バイブル・エッセイ(1032)たとえわずかでも

たとえわずかでも

 そのとき、イエスは群衆に神の国について語り、治療の必要な人々をいやしておられた。日が傾きかけたので、十二人はそばに来てイエスに言った。「群衆を解散させてください。そうすれば、周りの村や里へ行って宿をとり、食べ物を見つけるでしょう。わたしたちはこんな人里離れた所にいるのです。」しかし、イエスは言われた。「あなたがたが彼らに食べ物を与えなさい。」彼らは言った。「わたしたちにはパン五つと魚二匹しかありません、このすべての人々のために、わたしたちが食べ物を買いに行かないかぎり。」というのは、男が五千人ほどいたからである。イエスは弟子たちに、「人々を五十人ぐらいずつ組にして座らせなさい」と言われた。弟子たちは、そのようにして皆を座らせた。すると、イエスは五つのパンと二匹の魚を取り、天を仰いで、それらのために賛美の祈りを唱え、裂いて弟子たちに渡しては群衆に配らせた。すべての人が食べて満腹した。そして、残ったパンの屑を集めると、十二籠もあった。(ルカ9:11-17)
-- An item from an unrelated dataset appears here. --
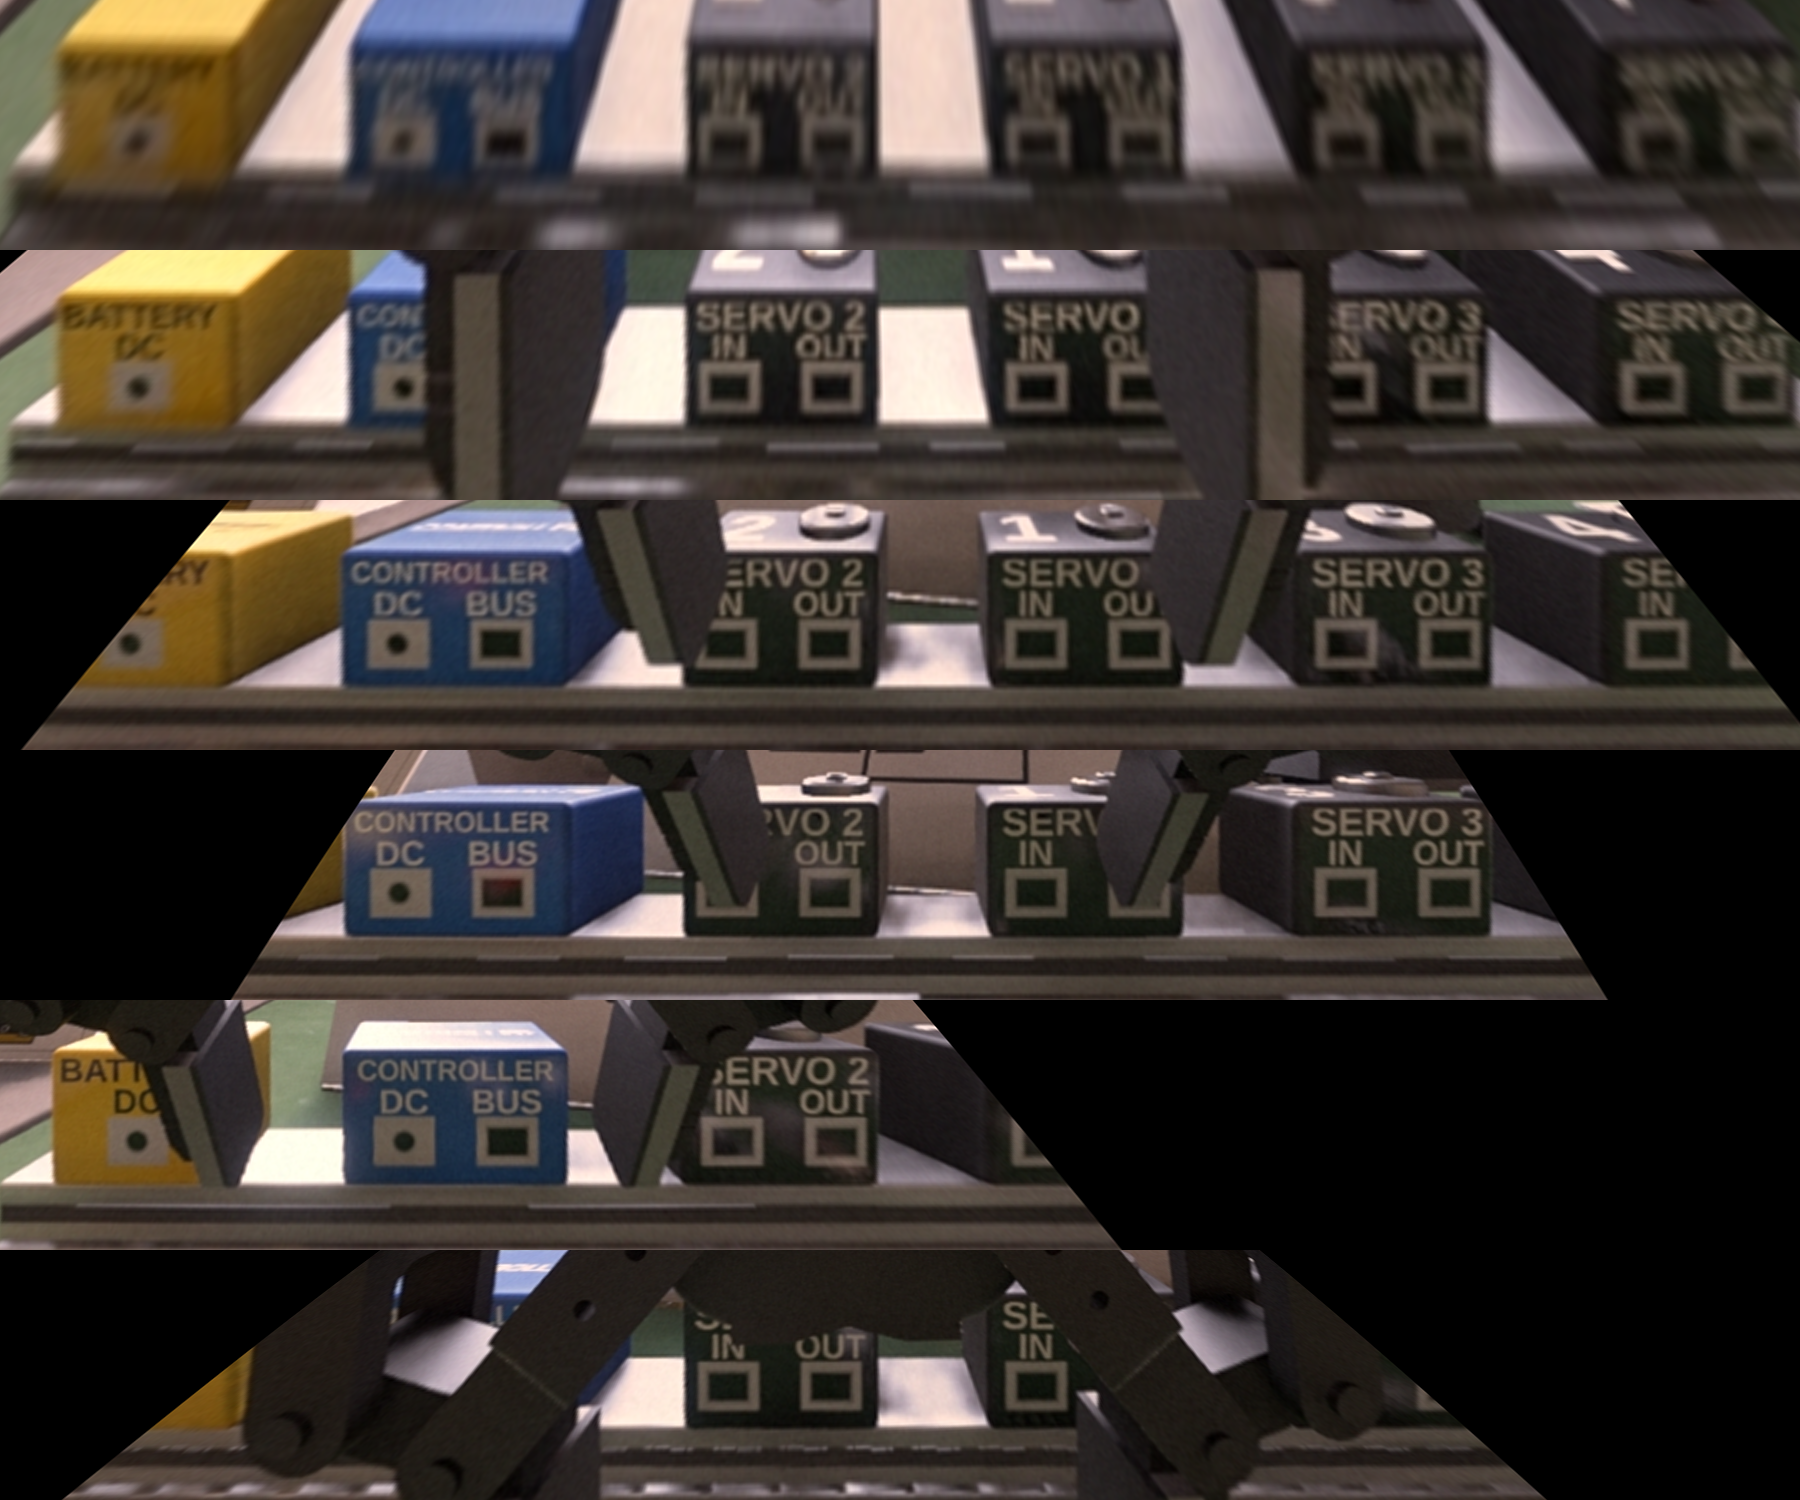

 「あなたがたが彼らに食べ物を与えなさい」と言うイエスに、弟子たちは「わたしたちにはパン五つと魚二匹しかありません」と答えました。だから無理だということでしょう。しかし、イエスはパン五つと魚二匹を神に捧げ、感謝して人々と分かち合いました。ほんのわずかなパンと魚であっても、イエスは人々と分かち合わずにいられなかったのです。

 弟子たちはきっと、パンと魚を自分たちの食料として準備していたのでしょう。何千人もの人に食べさせることは不可能だから、自分たちだけで食べようと考えるのは、ある意味で自然だと思います。しかし、イエスはそうは考えませんでした。たとえわずかなパンであっても、お腹を空かせている人たち、救いを求めて自分のもとに集まって来た人たちと分かち合わずにいられなかったのです。パンを裂いて人々と分かち合うようイエスを駆り立てたもの、それはイエスの愛でした。たとえわずかな人にしか行きわたらなかったとしても、イエスはそのパンを人々と分かち合わずにはいられなかったのです。自分たちだけ食べて、人々に分かち合わないという選択肢は、イエスにはなかったのです。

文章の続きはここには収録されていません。